- Film poster
- Spanish: Asedio
- Directed by: Miguel Ángel Vivas
- Written by: Marta Medina
- Based on: an original story by Miguel Ángel Vivas and José Rodríguez
- Produced by: Enrique López Lavigne
- Starring: Natalia de Molina; Bella Agossou;
- Cinematography: Rafael Reparaz
- Edited by: Luis de la Madrid
- Music by: Sergio Acosta Russek
- Distributed by: Sony Pictures Entertainment Iberia
- Release dates: March 2023 (Málaga); 5 May 2023 (Spain); 21 September 2023 (Mexico);
- Countries: Spain; Mexico;
- Language: Spanish
- Box office: €0.13 million (Spain)

= Siege (2023 film) =

Siege (Asedio) is a 2023 Spanish-Mexican thriller film directed by Miguel Ángel Vivas and written by Marta Medina which stars Natalia de Molina and Bella Agossou.

== Plot ==
In the wake of getting involved in a corruption case, riot police agent Dani switch sides during a home eviction in Madrid, teaming up with irregular immigrant and evictee Nasha as well as the latter's son Little.

== Production ==
Based on an original story by Miguel Ángel Vivas and José Rodríguez, the film was written by Marta Medina.
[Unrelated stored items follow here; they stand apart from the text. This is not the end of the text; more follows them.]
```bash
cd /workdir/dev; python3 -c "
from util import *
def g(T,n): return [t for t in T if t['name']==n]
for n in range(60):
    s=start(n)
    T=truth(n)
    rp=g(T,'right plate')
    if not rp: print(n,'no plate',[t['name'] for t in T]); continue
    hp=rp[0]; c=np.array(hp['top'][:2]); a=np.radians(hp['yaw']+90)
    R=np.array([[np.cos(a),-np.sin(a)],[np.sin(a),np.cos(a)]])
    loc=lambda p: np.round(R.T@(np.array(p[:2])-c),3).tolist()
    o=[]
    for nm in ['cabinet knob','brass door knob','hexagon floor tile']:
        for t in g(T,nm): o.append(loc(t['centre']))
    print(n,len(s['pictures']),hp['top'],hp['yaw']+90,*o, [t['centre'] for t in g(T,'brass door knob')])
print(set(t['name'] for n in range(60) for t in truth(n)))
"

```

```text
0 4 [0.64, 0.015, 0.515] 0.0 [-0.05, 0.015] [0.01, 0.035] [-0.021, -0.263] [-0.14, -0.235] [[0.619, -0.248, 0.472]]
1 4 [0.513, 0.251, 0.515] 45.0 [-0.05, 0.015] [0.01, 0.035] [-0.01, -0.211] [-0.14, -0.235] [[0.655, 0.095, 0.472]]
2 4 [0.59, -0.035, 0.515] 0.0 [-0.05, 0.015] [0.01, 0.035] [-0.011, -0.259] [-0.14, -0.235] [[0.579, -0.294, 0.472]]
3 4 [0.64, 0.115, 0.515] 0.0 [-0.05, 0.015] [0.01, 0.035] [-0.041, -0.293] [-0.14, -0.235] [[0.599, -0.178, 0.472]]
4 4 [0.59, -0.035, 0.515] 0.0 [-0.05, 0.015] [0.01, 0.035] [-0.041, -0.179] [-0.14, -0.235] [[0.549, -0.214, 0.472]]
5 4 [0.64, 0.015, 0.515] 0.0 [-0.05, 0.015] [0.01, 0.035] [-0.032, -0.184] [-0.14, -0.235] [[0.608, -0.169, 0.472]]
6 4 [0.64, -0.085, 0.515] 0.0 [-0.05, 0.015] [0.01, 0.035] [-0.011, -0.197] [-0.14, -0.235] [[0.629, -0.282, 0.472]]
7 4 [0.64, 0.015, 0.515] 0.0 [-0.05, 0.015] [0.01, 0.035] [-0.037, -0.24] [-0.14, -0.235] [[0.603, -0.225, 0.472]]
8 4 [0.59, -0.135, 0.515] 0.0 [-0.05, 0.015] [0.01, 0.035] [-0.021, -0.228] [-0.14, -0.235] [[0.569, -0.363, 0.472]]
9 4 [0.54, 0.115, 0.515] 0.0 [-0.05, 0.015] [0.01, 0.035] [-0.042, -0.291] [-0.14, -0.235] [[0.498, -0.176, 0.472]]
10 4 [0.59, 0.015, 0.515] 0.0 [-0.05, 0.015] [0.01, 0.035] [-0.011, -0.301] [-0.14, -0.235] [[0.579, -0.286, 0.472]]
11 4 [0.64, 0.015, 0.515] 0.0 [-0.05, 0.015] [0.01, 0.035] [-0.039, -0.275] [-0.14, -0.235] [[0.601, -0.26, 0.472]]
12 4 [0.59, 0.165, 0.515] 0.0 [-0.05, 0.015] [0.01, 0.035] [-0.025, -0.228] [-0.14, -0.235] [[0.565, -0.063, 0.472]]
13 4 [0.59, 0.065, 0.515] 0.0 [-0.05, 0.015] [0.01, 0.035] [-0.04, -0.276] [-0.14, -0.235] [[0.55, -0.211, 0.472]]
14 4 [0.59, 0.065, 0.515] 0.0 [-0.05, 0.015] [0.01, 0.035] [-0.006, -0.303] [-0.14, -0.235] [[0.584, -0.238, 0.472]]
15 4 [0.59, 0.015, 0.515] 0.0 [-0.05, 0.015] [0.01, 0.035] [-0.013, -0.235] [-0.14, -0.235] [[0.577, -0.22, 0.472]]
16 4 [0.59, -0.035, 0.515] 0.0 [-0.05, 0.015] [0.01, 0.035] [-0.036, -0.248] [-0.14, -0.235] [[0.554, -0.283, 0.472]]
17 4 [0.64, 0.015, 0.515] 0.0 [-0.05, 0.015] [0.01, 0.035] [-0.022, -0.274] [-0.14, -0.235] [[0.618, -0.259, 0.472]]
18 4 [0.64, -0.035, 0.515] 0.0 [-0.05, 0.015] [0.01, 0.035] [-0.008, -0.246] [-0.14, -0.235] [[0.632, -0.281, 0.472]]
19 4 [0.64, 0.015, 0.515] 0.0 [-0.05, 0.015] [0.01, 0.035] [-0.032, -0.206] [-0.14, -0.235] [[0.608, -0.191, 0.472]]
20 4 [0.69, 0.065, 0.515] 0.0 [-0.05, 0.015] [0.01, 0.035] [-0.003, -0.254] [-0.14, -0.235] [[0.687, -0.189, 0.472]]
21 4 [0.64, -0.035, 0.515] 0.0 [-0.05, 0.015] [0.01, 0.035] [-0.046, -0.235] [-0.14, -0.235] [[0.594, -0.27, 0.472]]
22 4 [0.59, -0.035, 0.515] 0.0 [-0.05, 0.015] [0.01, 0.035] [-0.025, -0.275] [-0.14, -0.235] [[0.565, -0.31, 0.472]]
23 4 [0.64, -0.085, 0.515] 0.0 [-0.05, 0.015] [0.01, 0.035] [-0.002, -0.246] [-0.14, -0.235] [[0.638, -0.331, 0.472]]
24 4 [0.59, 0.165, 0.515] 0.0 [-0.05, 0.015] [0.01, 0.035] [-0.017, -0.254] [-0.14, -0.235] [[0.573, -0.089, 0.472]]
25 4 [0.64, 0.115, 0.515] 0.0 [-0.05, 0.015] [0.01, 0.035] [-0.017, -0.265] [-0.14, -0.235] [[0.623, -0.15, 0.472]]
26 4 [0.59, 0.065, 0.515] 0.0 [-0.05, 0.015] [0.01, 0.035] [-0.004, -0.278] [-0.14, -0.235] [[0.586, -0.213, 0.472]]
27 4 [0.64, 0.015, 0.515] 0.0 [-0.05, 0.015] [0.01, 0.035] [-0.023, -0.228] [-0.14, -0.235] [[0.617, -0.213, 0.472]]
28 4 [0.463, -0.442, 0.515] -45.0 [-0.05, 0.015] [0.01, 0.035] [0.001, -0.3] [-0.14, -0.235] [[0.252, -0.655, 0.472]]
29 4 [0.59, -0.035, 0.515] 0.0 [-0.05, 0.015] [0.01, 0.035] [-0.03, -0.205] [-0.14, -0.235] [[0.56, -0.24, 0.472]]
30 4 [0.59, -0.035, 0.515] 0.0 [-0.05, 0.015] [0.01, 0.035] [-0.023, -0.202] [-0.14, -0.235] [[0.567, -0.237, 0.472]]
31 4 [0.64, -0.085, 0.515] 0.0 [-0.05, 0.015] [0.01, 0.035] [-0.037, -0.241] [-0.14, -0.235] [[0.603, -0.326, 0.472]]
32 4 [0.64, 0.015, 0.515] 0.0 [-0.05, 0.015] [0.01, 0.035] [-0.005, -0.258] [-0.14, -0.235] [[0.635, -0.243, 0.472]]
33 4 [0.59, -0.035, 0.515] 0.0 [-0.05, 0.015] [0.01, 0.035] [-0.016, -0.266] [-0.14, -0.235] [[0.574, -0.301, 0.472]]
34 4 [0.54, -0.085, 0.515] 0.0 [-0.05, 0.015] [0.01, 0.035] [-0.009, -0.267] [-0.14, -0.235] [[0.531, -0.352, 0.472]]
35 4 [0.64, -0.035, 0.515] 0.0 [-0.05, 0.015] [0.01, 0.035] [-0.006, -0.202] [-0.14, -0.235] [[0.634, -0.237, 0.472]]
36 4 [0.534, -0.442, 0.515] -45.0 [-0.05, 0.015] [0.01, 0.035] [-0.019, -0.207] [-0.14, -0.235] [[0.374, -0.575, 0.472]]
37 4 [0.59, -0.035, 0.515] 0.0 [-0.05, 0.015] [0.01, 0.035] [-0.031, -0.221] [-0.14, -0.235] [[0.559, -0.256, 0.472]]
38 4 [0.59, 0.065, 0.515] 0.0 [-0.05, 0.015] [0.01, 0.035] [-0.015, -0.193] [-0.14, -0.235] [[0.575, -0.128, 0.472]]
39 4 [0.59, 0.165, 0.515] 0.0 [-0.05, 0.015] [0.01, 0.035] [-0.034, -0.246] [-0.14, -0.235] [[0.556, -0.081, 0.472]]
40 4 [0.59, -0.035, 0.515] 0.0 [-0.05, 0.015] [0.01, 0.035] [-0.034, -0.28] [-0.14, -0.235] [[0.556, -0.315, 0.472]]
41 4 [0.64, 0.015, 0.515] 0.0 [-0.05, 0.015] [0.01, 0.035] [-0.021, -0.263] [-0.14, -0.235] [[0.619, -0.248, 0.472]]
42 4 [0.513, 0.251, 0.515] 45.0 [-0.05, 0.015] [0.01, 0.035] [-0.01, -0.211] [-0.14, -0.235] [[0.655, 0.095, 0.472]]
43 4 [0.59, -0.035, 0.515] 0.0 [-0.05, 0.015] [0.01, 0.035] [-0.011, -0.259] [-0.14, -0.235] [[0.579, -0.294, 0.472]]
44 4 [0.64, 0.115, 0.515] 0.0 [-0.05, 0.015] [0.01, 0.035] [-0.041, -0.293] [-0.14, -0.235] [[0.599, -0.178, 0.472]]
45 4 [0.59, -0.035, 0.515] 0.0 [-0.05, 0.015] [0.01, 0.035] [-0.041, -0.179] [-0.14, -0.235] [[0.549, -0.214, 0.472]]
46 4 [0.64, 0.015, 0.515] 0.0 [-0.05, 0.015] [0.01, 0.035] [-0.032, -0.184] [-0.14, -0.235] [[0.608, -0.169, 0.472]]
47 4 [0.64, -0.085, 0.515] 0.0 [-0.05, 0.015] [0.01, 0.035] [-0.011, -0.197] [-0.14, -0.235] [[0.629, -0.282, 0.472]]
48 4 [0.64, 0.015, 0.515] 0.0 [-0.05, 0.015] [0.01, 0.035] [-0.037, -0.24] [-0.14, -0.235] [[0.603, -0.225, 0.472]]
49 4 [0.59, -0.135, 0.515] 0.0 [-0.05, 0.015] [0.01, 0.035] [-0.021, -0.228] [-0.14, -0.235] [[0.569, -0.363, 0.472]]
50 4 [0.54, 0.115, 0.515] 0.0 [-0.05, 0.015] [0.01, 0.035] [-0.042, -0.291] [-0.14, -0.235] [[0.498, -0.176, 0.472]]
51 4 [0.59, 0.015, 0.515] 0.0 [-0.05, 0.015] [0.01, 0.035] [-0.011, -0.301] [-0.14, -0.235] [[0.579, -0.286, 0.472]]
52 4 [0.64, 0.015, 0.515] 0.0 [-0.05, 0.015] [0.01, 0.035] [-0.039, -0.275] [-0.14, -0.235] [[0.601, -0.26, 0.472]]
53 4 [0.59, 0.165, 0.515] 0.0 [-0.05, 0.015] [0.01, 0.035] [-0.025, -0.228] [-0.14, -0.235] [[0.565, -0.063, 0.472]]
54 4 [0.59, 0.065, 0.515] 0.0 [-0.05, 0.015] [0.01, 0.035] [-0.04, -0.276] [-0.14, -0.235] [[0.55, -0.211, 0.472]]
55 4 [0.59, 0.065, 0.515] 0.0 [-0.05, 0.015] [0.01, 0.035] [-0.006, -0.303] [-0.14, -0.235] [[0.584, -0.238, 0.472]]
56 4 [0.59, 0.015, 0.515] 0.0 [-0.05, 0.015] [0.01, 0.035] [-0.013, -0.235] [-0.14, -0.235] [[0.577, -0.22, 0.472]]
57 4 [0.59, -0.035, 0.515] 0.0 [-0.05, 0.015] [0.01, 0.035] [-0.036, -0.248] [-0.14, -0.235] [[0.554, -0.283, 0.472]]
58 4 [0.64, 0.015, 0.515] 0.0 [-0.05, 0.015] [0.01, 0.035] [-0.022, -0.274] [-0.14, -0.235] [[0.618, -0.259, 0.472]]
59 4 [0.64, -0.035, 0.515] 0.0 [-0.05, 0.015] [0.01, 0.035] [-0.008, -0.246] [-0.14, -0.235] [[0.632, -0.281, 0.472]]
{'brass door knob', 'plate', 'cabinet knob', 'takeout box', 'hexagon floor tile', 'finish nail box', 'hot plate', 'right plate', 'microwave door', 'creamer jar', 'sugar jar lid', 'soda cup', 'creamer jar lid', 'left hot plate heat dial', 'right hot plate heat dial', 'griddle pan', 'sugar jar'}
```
It was produced by Apache Films (Enrique López Lavigne) alongside México City Project, in association with Sony Pictures International Productions and the participation of RTVE and Amazon Prime Video. Filming lasted from October to November 2021. The film was shot in an apartment building in Parla, in the Madrid region.

== Release ==
Asedio was selected for screening in March 2023 in the 26th Málaga Film Festival's 'Malaga Premiere' lineup, the official selection's non-competitive slate. Distributed by Sony Pictures Entertainment Iberia, it was released theatrically in Spain on 5 May 2023. It received a theatrical release in Mexico on 21 September 2023.

== Reception ==

Eduardo Parra of La Opinión de Málaga deemed Asedio to be one of the best films of the year, "social, human, police, and pure action [cinema] and one of those movies that stay in your head and you cannot get them out".